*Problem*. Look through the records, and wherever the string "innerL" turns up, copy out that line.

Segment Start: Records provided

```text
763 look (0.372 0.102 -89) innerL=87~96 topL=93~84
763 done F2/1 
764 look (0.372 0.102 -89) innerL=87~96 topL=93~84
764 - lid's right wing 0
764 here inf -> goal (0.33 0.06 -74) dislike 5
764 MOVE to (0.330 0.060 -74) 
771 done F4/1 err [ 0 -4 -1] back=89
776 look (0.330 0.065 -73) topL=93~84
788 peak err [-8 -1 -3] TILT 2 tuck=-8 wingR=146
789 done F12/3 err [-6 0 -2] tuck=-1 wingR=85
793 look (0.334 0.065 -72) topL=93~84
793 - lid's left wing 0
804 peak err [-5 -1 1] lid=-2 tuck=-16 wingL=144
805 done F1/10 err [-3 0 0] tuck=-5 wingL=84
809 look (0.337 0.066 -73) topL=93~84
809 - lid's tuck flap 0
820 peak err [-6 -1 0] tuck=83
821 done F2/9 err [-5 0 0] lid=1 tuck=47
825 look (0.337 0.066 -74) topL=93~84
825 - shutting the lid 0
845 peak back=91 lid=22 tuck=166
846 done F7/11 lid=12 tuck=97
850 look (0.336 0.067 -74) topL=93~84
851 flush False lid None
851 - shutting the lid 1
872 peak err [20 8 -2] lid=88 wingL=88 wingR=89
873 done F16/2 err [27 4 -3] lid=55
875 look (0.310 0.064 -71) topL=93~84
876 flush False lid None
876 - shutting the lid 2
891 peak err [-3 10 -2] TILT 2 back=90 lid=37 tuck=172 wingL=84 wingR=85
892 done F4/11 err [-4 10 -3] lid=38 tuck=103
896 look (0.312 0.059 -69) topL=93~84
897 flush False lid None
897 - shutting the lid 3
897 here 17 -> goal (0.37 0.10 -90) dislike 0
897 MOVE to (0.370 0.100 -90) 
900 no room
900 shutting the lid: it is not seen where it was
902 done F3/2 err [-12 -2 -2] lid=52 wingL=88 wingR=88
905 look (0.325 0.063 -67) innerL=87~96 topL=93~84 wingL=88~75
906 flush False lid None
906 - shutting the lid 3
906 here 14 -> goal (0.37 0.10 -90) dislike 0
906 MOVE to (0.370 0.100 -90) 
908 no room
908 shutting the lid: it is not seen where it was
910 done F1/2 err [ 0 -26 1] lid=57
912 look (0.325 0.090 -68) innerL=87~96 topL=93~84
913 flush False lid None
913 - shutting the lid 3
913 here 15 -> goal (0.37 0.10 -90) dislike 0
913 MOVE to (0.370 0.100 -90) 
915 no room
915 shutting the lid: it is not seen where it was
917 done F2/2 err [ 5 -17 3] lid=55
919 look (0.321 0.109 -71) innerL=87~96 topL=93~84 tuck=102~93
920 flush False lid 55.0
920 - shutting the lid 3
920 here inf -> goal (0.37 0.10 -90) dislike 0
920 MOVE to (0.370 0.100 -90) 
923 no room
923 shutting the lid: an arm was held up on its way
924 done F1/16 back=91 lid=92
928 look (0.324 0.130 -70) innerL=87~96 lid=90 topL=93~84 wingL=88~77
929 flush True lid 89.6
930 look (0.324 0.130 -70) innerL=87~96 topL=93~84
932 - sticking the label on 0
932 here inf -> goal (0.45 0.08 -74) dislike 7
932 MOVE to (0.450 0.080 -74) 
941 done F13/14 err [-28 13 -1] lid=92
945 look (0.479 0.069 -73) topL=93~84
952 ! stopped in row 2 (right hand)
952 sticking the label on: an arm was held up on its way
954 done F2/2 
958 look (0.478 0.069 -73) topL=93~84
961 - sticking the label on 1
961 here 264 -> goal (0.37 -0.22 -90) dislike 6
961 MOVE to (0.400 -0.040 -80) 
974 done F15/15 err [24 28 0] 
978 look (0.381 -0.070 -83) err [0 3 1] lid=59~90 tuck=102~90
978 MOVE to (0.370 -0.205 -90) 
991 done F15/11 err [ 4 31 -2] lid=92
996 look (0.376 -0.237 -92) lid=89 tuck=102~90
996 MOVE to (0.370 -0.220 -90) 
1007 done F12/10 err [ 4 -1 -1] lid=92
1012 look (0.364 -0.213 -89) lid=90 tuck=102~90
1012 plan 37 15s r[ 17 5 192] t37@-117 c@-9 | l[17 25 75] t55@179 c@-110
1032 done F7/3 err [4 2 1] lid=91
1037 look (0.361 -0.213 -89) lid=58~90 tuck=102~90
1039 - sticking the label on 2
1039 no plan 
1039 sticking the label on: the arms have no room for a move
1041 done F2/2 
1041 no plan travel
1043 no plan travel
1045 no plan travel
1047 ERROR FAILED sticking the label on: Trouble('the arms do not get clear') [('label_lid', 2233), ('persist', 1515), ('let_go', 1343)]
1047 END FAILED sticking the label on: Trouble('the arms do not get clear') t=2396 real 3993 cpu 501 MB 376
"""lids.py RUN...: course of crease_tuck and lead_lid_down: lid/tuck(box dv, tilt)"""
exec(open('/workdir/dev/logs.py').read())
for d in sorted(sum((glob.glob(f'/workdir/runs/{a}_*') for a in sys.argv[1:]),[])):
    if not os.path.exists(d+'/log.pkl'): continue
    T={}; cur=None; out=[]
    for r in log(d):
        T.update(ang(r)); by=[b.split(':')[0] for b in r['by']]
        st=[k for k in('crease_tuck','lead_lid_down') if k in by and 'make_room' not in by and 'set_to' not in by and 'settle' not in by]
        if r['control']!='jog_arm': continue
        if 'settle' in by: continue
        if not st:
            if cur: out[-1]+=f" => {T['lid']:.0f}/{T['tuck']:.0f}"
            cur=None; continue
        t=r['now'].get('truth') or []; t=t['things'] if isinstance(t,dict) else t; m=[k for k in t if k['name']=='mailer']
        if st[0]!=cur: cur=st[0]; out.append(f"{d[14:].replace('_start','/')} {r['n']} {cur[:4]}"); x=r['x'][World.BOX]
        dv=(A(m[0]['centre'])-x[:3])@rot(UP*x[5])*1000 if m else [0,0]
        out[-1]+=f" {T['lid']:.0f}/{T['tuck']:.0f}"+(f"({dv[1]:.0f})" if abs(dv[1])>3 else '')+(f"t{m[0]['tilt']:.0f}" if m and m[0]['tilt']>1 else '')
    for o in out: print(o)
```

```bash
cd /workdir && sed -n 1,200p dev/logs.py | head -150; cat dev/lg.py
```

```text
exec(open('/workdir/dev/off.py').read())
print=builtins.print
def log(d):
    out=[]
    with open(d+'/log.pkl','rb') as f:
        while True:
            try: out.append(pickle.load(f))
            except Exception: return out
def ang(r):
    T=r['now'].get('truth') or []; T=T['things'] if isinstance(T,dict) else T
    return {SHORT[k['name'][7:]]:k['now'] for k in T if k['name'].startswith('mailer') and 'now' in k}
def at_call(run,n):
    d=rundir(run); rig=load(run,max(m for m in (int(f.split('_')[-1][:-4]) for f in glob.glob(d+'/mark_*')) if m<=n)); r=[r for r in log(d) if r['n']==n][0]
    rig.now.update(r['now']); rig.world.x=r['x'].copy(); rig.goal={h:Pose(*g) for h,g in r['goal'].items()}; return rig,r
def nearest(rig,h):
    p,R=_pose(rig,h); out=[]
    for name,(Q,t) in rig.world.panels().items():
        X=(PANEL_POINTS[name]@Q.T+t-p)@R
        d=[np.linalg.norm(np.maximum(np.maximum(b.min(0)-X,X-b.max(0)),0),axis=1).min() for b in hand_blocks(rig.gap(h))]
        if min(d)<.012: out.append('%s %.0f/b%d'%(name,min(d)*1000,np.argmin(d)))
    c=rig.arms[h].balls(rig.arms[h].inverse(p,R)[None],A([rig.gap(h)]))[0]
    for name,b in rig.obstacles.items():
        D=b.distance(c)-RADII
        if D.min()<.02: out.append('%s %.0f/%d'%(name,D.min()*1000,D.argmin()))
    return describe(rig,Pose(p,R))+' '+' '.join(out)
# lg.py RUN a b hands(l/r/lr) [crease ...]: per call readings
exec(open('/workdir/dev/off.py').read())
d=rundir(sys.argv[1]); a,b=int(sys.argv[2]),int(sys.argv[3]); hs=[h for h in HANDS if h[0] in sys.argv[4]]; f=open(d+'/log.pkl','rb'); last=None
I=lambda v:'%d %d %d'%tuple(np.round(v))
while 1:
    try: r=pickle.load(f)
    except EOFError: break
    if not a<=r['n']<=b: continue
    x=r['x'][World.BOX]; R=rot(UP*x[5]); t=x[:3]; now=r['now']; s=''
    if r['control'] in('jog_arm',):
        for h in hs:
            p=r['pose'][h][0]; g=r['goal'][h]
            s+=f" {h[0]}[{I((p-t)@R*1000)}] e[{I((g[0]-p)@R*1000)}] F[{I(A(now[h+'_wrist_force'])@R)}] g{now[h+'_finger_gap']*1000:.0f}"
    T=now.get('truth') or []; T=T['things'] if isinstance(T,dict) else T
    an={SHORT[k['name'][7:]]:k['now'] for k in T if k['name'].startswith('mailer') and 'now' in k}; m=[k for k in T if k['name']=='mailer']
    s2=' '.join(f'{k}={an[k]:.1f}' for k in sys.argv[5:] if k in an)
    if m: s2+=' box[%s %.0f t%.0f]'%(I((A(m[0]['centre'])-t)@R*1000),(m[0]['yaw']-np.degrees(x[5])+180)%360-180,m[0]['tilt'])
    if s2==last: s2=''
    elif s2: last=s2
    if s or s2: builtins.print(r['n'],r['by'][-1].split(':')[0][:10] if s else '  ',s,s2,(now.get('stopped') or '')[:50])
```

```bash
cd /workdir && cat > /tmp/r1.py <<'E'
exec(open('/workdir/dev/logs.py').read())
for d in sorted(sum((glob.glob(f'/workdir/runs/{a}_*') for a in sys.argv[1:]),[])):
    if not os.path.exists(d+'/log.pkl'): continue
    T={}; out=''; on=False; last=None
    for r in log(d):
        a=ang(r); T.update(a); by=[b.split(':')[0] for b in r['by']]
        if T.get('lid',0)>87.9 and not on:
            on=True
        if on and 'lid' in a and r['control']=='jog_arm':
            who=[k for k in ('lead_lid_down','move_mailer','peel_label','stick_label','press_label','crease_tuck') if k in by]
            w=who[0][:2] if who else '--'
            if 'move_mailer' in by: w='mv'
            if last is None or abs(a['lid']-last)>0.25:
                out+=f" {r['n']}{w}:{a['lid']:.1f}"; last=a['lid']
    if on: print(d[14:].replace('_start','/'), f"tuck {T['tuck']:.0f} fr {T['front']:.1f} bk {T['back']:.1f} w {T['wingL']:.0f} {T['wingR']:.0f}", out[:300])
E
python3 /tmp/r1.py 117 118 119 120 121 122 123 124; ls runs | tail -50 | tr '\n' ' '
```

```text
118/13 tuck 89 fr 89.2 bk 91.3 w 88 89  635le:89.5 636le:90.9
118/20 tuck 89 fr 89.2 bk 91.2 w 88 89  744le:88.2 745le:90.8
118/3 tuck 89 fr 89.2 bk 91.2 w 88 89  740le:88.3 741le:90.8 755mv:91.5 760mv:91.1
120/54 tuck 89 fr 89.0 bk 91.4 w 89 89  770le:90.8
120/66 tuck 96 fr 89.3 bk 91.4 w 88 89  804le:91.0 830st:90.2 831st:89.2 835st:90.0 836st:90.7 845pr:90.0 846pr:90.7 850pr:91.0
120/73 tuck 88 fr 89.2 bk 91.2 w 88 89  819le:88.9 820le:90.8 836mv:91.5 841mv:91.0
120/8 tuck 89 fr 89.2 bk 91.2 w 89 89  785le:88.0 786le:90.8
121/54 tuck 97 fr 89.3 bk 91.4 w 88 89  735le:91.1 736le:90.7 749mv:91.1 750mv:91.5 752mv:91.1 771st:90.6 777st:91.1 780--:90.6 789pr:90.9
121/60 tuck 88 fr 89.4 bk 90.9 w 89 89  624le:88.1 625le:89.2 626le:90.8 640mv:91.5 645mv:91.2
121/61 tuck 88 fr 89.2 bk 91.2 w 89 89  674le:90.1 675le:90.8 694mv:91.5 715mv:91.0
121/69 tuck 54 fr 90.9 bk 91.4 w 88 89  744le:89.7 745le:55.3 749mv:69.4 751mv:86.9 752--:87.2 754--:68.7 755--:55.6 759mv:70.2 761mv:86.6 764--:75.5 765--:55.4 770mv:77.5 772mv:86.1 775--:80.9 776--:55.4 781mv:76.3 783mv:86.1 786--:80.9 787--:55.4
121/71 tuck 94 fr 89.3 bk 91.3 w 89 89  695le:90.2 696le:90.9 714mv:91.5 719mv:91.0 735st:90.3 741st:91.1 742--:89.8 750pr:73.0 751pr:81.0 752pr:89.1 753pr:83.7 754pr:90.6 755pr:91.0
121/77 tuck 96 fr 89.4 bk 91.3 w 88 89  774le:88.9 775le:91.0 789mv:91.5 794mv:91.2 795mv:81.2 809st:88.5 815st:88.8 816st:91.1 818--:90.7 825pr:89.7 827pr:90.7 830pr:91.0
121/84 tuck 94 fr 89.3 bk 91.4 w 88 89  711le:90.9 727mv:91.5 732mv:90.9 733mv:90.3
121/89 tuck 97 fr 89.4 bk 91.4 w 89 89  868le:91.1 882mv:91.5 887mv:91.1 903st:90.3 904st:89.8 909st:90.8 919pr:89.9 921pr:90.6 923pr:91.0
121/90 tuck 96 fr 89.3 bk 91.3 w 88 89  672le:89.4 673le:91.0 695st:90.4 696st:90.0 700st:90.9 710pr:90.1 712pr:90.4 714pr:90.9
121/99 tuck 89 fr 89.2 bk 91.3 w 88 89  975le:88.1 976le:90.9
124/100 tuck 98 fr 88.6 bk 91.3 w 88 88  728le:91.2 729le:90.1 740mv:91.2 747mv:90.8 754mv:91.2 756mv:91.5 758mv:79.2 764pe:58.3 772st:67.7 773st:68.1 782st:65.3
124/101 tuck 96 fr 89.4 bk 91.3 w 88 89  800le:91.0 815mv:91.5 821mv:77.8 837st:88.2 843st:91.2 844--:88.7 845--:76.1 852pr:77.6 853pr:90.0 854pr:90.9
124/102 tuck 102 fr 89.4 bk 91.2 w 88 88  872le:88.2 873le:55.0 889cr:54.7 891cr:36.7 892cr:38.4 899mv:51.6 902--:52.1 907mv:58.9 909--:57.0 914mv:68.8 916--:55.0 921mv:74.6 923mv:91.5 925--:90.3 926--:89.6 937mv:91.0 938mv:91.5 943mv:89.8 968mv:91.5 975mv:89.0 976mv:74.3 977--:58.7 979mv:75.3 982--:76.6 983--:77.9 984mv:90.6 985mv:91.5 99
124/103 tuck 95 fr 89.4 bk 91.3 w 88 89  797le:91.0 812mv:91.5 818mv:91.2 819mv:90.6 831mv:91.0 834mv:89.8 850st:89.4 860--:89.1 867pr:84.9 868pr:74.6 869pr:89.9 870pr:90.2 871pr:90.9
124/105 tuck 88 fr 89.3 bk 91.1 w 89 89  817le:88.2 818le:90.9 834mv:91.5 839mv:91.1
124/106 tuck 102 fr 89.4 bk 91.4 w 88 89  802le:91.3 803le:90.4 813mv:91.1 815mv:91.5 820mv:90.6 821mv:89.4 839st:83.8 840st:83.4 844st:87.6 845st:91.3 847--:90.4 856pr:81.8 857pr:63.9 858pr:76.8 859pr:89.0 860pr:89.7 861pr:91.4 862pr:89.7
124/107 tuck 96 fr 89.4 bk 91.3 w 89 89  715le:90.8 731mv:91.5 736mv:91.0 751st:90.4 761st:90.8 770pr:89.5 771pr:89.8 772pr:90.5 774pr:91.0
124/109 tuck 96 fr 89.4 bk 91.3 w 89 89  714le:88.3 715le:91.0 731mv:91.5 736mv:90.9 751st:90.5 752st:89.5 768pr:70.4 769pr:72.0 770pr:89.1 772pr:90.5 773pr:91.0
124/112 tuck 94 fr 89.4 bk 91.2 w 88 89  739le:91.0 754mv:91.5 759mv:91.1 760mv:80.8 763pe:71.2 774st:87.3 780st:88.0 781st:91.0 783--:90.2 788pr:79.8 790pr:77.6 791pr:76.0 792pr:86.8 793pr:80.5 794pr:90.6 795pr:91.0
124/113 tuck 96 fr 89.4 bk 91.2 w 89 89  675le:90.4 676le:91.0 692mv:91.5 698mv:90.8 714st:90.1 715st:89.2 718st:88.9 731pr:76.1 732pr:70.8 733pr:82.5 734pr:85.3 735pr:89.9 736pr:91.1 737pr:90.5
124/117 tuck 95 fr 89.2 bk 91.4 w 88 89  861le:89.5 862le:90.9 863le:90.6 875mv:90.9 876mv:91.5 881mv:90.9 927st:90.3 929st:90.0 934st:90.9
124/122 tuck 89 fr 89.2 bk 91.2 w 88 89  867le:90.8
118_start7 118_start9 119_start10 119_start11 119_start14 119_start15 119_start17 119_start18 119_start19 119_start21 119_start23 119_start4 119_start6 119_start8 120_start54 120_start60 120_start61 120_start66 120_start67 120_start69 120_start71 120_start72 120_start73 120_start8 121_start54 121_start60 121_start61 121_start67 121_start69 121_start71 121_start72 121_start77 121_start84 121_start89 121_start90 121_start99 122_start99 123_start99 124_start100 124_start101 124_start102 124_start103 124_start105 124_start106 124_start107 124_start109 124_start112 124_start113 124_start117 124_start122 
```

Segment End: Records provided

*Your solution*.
763 look (0.372 0.102 -89) innerL=87~96 topL=93~84
764 look (0.372 0.102 -89) innerL=87~96 topL=93~84
905 look (0.325 0.063 -67) innerL=87~96 topL=93~84 wingL=88~75
912 look (0.325 0.090 -68) innerL=87~96 topL=93~84
919 look (0.321 0.109 -71) innerL=87~96 topL=93~84 tuck=102~93
928 look (0.324 0.130 -70) innerL=87~96 lid=90 topL=93~84 wingL=88~77
930 look (0.324 0.130 -70) innerL=87~96 topL=93~84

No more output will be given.